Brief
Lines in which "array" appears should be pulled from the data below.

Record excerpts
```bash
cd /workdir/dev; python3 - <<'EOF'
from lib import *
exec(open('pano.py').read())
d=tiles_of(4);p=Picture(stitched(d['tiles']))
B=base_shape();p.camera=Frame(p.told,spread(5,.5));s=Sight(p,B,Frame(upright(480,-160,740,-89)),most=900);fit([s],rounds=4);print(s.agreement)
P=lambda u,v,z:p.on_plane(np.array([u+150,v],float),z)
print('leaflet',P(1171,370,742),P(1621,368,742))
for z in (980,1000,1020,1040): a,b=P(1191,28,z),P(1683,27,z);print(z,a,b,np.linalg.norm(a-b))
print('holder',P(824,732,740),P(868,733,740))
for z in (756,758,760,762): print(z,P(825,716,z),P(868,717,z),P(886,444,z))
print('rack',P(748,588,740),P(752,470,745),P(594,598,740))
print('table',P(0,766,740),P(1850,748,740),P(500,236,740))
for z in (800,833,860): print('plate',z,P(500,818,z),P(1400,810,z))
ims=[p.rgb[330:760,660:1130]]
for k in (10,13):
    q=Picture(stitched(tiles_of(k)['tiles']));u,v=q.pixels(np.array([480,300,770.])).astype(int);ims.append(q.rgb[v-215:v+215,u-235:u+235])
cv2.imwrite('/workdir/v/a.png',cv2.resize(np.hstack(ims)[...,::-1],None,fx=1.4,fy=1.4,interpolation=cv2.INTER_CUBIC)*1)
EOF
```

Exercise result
P=lambda u,v,z:p.on_plane(np.array([u+150,v],float),z)
    q=Picture(stitched(tiles_of(k)['tiles']));u,v=q.pixels(np.array([480,300,770.])).astype(int);ims.append(q.rgb[v-215:v+215,u-235:u+235])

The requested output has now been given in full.